Earth art, like performance and installation art, was at first considered a giant step away from the commercialized realm of galleries and auction houses. Projects such as Smithson's "Spiral Jetty" on Utah's Great Salt Lake or Walter de Maria's "Lightning Field," a grid of 400 stainless steel poles planted in a square mile of high desert in southwestern New Mexico, cost a lot to build and promised no returns. Goldsworthy's work is something of a hybrid, combining an element of performance and installation that uses a natural environment as both medium and stage.
Yet, unlike other performance and installation artists whose work is ephemeral — and sometimes too arcane to engage the general public — Goldsworthy gets to have his cake and eat it too.
The easy-to-love color photographs he makes of his short-lived, noncommercial artworks have turned out to be highly marketable. His books are enormously appealing (although I wish there were fewer of them — they've gotten repetitive). And as his fame grows, the demand by museums and collectors for more permanent work has increased.
His first commission for a "permanent" sculpture came in 1984, and Goldsworthy has since made numerous lasting outdoor and indoor works for major museums and sculpture parks. One of his most extensive projects is in the United States. In 1997-98, Goldsworthy plotted and supervised construction of a 2,278-foot-long stone wall that snakes through fields and forestland at Storm King Art Center, an hour north of New York City.

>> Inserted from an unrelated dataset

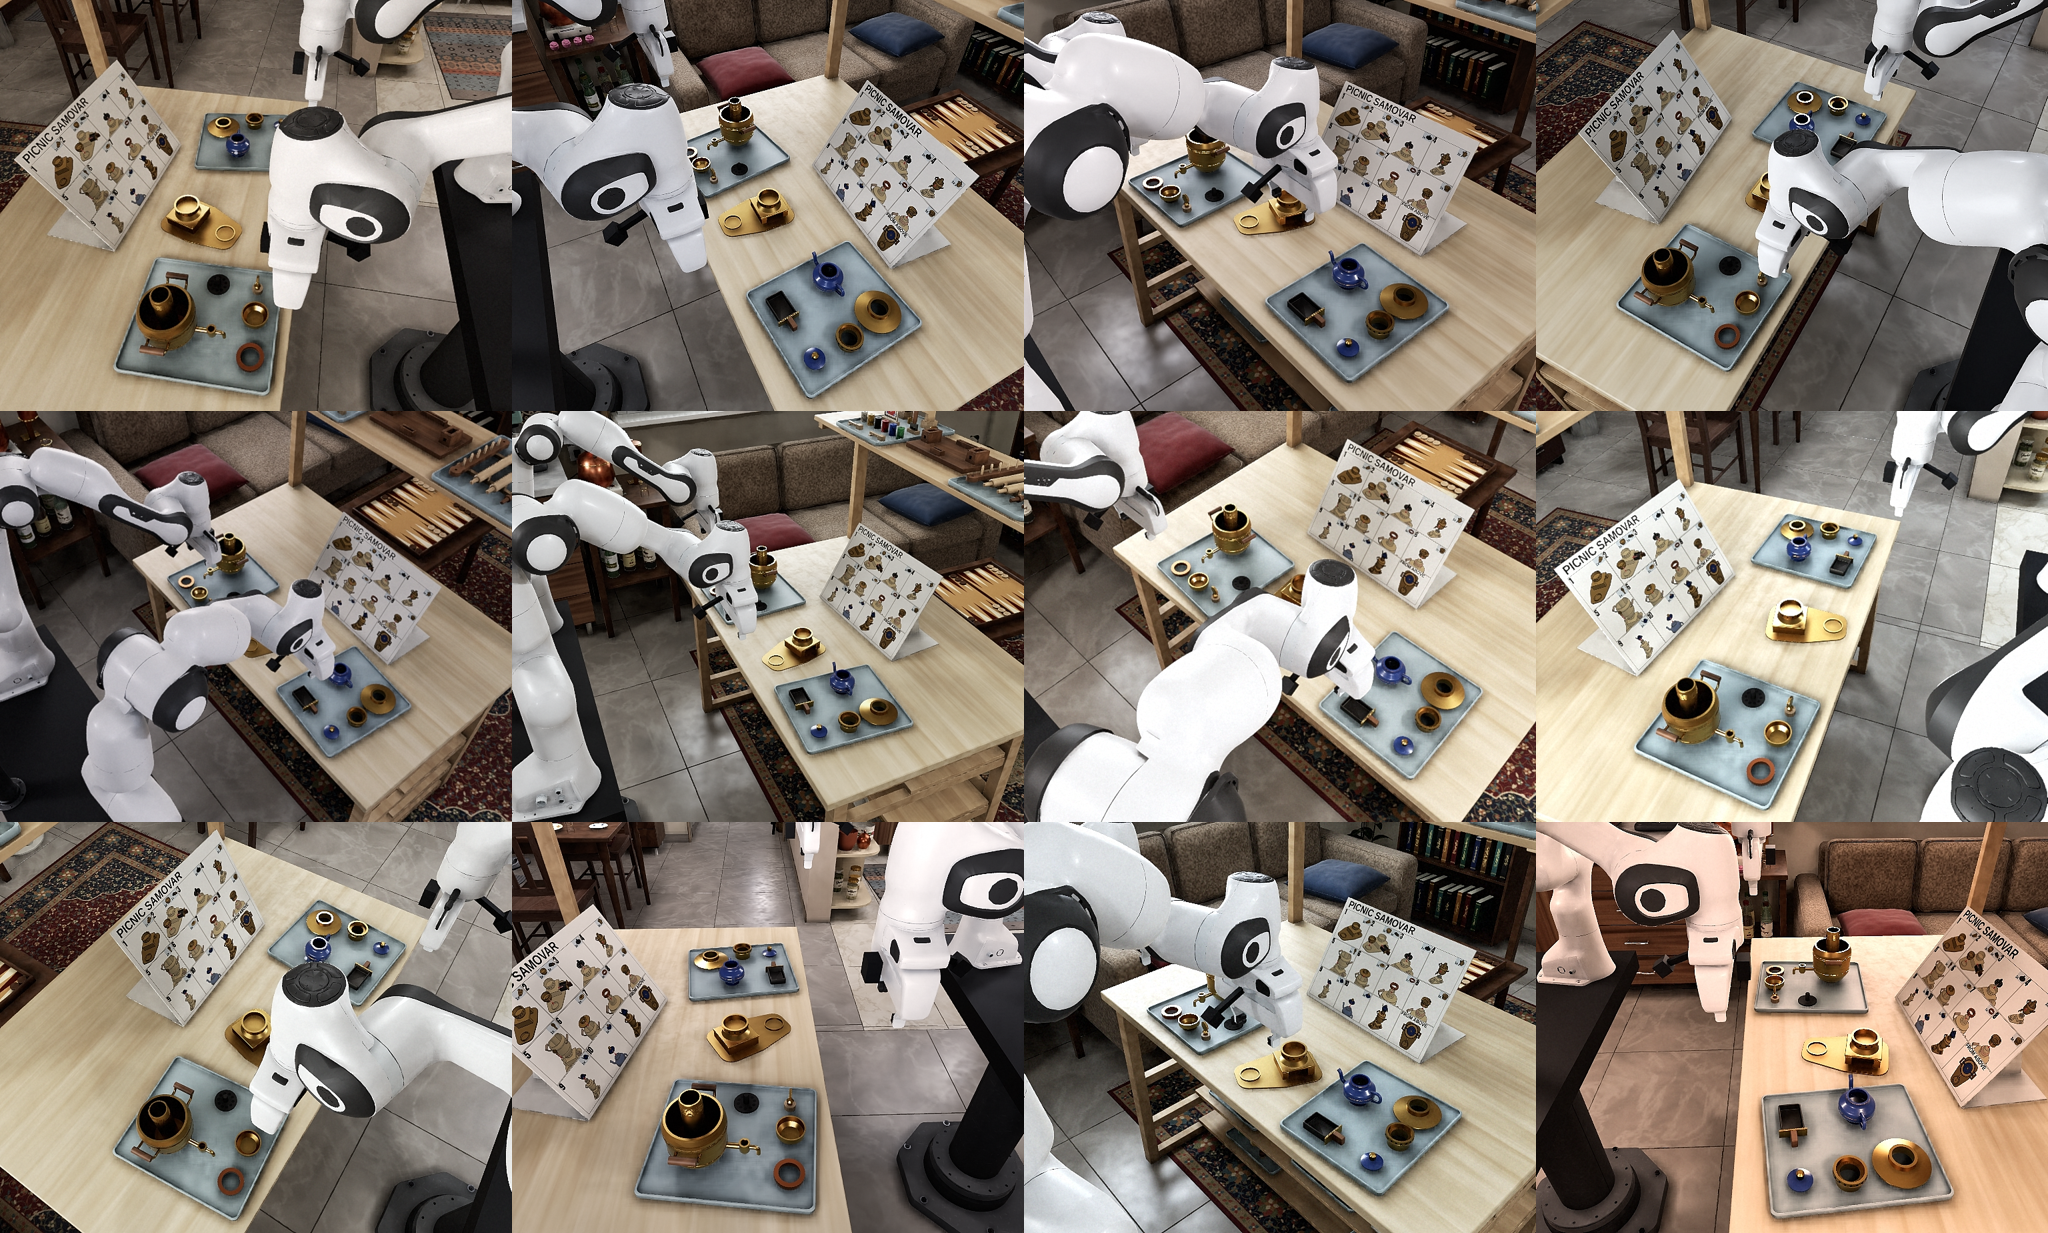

These days, instead of tramping the Scottish countryside to find inspiration, Goldsworthy spends much of his time jetting around the world, meeting with curators, planning, building and supervising installations. Instead of simply gathering materials where he's working, he might be arranging for granite from Scotland to be transported by helicopter, ship and truck to New York, as he did recently for a piece commissioned for the roof garden of the Metropolitan Museum of Art. (On display until Oct. 31.)
But in Tacoma, the photographs in "Mountain and Coast Autumn into Winter" will all be of classic — that is, ephemeral — Goldsworthy pieces, made from materials he found during his forays through the Japanese countryside. He twined concentric circles of bluish fern fronds stripped in half and pinned to the ground with twigs. He wove a circle of red and green Japanese maple leaves and floated it among the rocks at a stream's edge. He shaped sheaves of damp bamboo into spires and balanced round stones in fragile columns in the rain. He carved blocks of frozen snow into luminous orbs, backlit by the sun. Then, when each dazzling visual moment was achieved, Goldsworthy shot a photograph.
It's hard to think of Goldsworthy as riding the crest of a late 20th-century art movement. In a sense, what he is doing is bringing art back to its source, a place of wonder and beauty as well as destruction and decay. As the high-stakes art world grows increasingly cynical and profit-driven (think Jeff Koons and $104 million Picassos), the simplicity and sincerity of Goldsworthy's images ring a chord that's genuine and true.
"When I began working outside, I had to establish instincts and feelings for Nature. I splashed in water, covered myself in mud, went barefoot and woke with the dawn."
Seeing him in "Rivers and Tides" as he struggles and fails, obsesses, adapts and changes, working for the sheer exhilaration of the process and the brief thrill of achievement, may help people think about contemporary art in a different way. It's easy to relate to Goldsworthy's work — and that's a good thing.